JEEViKA has been instrumental in bringing global expertise and solutions to issues plaguing rural Bihar. It has also built partnerships with innovators, social entrepreneurs, technical agencies and development partners through organizing marketplace events like the Bihar Innovation Forum to create an enabling environment for investment and partnership with community institutions.

"The work undertaken over a decade with government of Bihar and communities shows that the approach of building high quality social and human capital among the poor creates sustainable transformation of livelihoods," says Parmesh Shah, a Bank global lead for Rural Livelihoods. "It might look difficult and messy as we engage in such endeavor. However, we need to continue engaging and investing in the process as the poor regions and geographies require Bank to be patient to achieve sustainable results."

A follow up project was approved by the Bank's Board last month to scale up the model throughout the state. The six-year, $290 million IDA-financed "Bihar Transformative Development Project" aims to reach 4.5 million more households, making Bihar the leading state in India in terms of mobilization of rural women into community institutions.

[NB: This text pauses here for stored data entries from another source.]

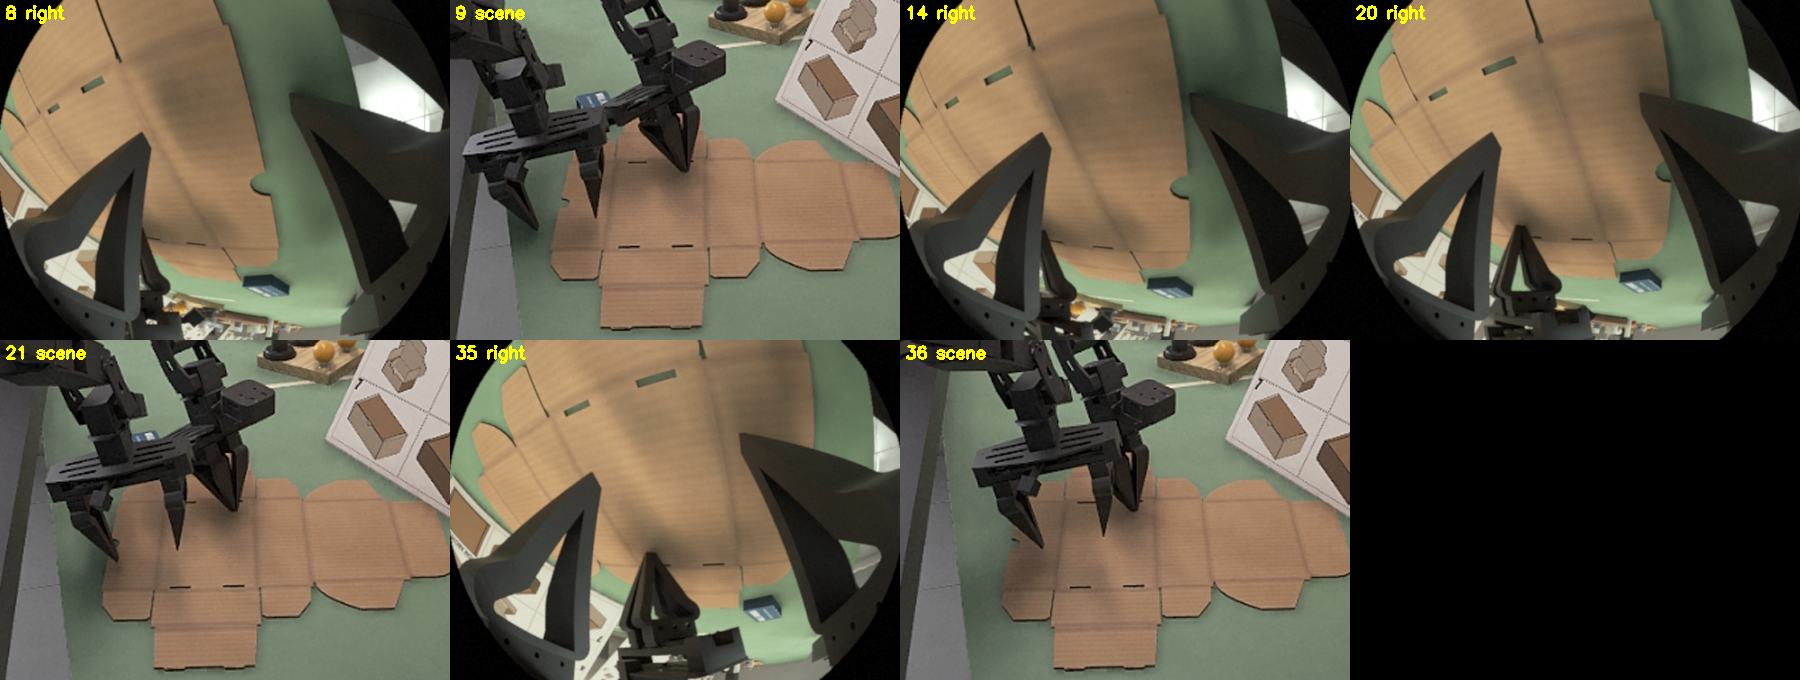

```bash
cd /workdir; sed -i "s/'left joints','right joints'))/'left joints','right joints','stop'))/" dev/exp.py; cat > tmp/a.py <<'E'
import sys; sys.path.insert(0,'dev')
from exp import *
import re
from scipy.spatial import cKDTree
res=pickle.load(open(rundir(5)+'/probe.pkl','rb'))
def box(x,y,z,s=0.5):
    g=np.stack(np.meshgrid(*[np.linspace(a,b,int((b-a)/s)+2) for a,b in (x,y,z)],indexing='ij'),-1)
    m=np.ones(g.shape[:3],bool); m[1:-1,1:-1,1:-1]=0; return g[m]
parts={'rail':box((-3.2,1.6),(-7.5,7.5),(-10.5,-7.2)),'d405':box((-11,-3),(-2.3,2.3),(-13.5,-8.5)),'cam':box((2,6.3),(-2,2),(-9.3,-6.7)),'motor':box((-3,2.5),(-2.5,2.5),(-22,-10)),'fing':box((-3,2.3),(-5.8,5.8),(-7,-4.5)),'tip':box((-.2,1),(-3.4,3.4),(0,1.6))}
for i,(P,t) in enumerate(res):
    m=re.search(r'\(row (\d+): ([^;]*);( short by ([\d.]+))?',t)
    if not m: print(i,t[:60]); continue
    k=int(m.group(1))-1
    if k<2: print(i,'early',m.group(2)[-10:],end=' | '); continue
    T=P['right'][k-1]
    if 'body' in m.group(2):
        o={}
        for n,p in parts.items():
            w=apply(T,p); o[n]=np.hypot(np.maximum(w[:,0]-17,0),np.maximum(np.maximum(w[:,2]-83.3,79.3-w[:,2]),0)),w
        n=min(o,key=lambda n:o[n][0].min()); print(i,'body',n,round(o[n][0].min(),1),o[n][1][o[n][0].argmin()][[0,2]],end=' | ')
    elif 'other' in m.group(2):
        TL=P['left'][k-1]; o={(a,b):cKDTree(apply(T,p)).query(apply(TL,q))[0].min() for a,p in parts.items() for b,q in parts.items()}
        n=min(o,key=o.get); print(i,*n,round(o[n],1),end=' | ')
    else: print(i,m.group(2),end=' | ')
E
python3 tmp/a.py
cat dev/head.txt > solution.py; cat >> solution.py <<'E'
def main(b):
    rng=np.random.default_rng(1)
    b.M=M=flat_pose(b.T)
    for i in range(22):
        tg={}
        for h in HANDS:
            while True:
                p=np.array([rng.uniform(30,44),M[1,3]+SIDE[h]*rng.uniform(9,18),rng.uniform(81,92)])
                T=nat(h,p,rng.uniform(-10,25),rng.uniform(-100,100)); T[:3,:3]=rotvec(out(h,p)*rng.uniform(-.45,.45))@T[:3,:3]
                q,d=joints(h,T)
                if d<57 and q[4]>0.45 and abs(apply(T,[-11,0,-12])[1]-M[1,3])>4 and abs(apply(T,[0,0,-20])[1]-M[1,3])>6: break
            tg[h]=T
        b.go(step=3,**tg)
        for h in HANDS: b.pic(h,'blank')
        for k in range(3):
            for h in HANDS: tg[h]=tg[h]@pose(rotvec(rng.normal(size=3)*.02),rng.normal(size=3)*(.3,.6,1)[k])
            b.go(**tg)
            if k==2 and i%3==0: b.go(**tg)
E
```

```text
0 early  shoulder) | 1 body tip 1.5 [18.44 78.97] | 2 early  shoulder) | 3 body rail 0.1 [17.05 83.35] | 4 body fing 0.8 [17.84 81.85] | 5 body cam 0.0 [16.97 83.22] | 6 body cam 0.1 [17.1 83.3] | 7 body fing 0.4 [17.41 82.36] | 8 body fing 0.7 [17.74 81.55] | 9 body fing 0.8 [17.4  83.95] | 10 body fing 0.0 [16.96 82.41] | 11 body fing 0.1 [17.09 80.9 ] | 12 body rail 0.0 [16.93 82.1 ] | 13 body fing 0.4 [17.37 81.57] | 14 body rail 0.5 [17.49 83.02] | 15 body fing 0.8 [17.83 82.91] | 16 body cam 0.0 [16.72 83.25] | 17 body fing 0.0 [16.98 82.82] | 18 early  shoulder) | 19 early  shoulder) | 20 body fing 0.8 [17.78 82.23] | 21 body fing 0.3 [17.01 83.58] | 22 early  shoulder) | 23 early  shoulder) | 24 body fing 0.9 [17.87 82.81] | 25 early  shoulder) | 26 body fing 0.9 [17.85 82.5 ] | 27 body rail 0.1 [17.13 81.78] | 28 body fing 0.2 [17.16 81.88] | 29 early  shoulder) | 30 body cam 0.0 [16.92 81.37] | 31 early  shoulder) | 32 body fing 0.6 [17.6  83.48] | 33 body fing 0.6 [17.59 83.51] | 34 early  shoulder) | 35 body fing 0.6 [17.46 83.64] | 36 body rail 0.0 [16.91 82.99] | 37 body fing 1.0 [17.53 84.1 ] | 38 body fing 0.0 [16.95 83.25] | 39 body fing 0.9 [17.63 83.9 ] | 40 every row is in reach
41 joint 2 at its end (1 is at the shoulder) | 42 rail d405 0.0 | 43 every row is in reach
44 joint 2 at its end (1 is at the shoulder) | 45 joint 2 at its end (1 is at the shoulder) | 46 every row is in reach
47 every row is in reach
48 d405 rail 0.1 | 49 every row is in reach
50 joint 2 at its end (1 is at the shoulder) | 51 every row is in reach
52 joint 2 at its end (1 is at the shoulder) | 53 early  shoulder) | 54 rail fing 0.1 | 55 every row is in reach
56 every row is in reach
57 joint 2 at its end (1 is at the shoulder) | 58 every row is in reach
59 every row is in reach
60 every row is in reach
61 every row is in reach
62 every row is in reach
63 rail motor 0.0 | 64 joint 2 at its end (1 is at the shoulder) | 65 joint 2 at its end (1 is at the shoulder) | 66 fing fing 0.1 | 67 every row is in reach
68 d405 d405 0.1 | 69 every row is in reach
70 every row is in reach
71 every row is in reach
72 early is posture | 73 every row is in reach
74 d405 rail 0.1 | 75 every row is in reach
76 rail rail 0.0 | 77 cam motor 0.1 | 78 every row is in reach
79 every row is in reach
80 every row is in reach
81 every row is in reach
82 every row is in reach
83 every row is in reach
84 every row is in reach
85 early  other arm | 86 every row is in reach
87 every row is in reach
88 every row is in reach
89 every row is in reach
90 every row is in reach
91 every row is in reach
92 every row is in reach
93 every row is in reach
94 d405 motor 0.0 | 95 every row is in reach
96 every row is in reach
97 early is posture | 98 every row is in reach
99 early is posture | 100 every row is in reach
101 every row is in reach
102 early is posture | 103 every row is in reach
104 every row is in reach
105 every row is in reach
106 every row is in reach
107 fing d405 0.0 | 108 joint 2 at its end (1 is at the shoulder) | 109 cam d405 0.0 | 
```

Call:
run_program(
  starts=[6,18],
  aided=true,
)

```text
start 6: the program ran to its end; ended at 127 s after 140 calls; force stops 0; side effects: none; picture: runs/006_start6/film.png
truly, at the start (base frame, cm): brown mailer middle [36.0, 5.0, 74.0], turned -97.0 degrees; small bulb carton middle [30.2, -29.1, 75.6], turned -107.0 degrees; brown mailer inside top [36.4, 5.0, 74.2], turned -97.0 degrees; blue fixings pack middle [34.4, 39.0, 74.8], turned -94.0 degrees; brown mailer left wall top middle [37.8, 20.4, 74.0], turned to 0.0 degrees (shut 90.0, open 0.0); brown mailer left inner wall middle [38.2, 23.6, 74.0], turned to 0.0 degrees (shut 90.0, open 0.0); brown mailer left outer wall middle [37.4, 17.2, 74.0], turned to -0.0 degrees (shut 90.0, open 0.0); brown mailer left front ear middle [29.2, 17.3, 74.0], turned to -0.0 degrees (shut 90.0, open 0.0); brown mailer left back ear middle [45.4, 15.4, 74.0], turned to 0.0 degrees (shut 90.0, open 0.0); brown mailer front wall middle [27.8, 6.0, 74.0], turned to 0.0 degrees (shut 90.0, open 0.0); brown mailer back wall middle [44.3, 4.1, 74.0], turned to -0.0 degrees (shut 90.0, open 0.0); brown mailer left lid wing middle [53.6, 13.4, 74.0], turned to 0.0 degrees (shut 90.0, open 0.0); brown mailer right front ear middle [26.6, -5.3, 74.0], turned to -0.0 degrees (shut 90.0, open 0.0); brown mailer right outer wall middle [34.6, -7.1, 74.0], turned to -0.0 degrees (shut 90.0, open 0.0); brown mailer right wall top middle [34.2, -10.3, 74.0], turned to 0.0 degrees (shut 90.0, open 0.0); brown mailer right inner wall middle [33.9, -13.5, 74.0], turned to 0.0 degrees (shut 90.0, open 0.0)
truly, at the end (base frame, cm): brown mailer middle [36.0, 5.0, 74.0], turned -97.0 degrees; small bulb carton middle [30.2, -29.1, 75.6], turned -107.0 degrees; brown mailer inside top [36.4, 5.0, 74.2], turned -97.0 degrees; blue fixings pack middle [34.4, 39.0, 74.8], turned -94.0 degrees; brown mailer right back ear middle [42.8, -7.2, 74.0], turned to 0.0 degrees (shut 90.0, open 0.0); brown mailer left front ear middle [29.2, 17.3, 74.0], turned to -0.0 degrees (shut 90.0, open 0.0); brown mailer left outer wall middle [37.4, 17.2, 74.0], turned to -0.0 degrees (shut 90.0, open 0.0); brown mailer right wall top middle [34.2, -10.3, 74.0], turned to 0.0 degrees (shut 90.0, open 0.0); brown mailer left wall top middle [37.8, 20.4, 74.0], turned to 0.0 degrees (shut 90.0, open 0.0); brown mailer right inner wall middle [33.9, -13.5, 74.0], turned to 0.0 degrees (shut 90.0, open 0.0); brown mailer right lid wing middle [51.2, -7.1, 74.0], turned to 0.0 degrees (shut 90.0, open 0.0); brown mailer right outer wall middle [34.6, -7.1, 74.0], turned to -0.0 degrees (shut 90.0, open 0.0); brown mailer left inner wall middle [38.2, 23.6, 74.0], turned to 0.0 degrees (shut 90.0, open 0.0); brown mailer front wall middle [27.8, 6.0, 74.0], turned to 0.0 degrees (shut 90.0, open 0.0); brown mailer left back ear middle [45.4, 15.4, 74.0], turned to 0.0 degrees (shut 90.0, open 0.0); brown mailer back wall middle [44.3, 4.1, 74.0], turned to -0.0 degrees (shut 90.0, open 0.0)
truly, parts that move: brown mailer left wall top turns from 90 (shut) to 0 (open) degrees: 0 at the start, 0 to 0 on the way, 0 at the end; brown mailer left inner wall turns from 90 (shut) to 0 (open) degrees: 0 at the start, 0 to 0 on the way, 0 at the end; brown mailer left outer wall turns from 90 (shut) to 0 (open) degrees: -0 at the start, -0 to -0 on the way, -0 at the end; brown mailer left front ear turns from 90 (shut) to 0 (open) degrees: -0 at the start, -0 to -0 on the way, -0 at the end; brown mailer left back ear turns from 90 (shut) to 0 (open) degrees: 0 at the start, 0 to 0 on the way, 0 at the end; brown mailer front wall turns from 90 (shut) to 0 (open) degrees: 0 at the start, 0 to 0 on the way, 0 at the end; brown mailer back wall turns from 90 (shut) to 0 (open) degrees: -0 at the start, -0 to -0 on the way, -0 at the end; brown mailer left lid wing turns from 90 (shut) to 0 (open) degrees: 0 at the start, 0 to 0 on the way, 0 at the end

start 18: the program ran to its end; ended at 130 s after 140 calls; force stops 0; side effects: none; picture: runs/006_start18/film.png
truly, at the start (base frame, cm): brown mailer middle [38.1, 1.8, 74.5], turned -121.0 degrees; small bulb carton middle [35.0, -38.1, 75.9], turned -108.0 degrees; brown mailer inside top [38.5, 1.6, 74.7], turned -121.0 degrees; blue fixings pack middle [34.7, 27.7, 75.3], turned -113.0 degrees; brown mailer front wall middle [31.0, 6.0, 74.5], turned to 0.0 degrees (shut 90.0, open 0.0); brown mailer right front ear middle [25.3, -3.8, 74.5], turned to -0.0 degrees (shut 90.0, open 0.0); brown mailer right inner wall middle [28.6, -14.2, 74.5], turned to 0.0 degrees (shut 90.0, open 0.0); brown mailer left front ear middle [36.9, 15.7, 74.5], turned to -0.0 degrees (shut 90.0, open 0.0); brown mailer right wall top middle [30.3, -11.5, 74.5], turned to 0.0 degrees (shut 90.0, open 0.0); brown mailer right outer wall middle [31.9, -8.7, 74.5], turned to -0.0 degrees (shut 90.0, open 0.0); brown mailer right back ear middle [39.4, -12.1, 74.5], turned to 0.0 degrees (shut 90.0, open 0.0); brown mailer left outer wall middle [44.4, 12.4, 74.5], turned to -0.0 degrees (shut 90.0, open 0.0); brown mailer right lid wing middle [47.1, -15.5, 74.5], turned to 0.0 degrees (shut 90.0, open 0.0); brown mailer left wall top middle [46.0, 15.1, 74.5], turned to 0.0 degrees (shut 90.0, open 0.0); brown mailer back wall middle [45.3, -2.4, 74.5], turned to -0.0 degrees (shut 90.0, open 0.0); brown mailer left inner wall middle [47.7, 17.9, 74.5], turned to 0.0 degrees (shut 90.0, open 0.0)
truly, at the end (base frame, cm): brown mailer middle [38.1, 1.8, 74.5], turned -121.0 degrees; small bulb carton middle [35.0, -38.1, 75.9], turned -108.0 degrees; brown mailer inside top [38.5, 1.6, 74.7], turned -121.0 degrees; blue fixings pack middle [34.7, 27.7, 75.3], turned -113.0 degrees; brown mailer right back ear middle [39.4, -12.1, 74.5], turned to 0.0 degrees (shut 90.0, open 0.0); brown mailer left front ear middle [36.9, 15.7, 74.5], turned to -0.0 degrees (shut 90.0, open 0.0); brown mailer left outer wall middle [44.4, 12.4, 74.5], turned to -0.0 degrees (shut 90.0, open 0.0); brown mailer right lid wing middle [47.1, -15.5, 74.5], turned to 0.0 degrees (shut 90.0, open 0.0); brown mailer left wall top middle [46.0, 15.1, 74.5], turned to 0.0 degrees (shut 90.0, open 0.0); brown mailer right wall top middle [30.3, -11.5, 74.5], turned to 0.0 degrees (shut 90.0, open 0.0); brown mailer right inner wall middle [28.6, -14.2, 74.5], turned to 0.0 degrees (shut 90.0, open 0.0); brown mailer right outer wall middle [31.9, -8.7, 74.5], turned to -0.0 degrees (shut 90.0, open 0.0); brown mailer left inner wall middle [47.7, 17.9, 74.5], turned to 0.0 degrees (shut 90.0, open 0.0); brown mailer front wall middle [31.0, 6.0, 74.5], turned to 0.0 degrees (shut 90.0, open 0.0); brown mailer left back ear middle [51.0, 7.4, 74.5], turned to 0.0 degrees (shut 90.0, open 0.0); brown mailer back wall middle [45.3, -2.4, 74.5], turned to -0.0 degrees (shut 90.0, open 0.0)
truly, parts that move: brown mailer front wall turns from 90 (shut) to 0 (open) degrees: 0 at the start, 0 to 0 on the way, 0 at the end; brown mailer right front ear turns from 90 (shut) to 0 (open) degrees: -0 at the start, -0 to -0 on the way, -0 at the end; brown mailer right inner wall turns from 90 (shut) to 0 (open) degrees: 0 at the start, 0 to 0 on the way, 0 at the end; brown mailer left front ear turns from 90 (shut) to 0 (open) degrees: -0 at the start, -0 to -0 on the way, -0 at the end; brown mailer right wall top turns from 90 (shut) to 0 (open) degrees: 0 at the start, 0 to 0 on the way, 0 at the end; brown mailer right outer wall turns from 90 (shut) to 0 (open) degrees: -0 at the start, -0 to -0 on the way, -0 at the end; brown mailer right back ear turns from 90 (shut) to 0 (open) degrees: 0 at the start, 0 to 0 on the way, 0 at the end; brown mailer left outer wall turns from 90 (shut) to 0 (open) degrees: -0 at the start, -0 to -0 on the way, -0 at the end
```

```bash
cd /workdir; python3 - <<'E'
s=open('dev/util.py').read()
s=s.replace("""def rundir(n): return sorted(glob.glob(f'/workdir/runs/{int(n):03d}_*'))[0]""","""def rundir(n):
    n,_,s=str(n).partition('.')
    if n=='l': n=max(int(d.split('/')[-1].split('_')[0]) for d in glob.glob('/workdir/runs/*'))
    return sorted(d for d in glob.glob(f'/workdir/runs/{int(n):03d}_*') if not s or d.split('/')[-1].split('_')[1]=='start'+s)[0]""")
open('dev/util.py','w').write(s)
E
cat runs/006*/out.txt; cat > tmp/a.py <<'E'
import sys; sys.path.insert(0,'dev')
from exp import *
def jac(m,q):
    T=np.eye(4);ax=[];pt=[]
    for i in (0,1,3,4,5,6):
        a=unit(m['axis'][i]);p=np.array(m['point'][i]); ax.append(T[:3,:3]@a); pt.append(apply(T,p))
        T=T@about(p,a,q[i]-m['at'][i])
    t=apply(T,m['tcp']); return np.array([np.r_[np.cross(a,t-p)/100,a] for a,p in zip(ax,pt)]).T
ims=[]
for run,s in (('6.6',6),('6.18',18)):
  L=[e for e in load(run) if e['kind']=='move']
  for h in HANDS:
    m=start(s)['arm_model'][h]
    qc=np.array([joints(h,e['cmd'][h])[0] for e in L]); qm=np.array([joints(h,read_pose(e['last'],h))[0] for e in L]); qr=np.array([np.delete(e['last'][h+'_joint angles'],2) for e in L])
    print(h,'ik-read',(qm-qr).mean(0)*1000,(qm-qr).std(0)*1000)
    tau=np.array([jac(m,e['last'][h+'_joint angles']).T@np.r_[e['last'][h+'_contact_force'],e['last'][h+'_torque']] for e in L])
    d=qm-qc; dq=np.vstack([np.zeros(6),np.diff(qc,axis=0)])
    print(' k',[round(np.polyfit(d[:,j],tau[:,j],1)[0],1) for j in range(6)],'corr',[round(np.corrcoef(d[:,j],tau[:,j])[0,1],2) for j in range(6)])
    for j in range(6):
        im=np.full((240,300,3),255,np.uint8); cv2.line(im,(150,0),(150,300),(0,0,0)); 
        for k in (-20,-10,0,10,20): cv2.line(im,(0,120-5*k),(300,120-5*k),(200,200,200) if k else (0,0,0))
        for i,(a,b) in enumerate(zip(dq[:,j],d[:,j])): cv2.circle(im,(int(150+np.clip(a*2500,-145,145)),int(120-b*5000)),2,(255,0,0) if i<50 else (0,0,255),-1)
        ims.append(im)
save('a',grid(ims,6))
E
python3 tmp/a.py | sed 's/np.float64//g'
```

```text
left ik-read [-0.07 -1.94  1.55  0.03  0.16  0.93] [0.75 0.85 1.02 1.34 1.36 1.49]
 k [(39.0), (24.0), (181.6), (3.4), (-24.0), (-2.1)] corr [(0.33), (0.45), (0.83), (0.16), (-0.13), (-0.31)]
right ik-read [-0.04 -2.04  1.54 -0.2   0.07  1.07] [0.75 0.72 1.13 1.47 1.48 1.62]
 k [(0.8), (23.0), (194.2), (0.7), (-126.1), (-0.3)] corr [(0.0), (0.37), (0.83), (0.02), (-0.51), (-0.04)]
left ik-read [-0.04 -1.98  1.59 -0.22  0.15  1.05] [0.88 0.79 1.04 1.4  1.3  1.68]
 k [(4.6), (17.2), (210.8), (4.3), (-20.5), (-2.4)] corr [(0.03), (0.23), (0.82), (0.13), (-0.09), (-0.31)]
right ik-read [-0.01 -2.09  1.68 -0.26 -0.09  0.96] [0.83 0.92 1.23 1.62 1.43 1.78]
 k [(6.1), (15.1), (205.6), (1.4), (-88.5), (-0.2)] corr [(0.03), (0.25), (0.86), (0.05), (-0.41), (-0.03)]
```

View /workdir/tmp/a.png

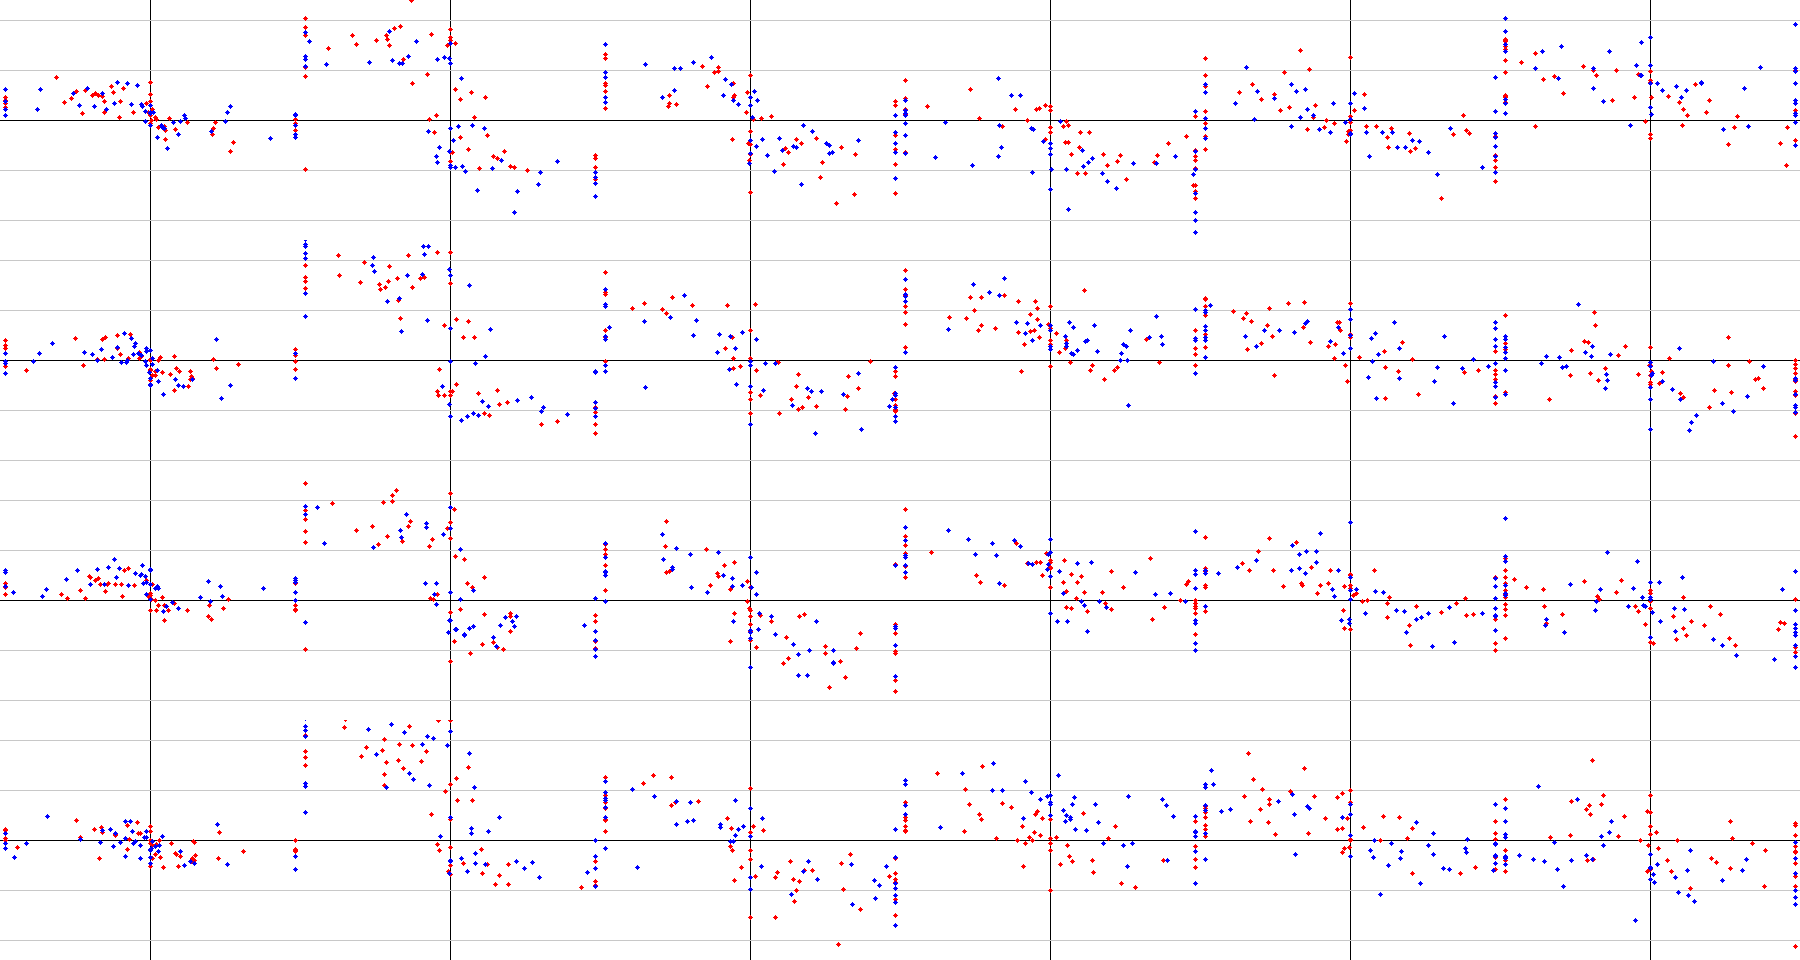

The project builds on lessons from our ten-year experience of working with the government on the Bihar Rural Livelihoods Project (BRLP) and the National Rural Livelihoods Project (NRLP) across 25 districts and 179 blocks of Bihar. These projects confirm that strong, self-managed community-led approach is effective in catalyzing socio-economic changes at the grassroots, providing rural households pathways out of poverty, and stimulating the rural economy,” said Vinay Kumar Vutukuru, Senior Agricultural Specialist and World Bank’s Task Team Leader for this project.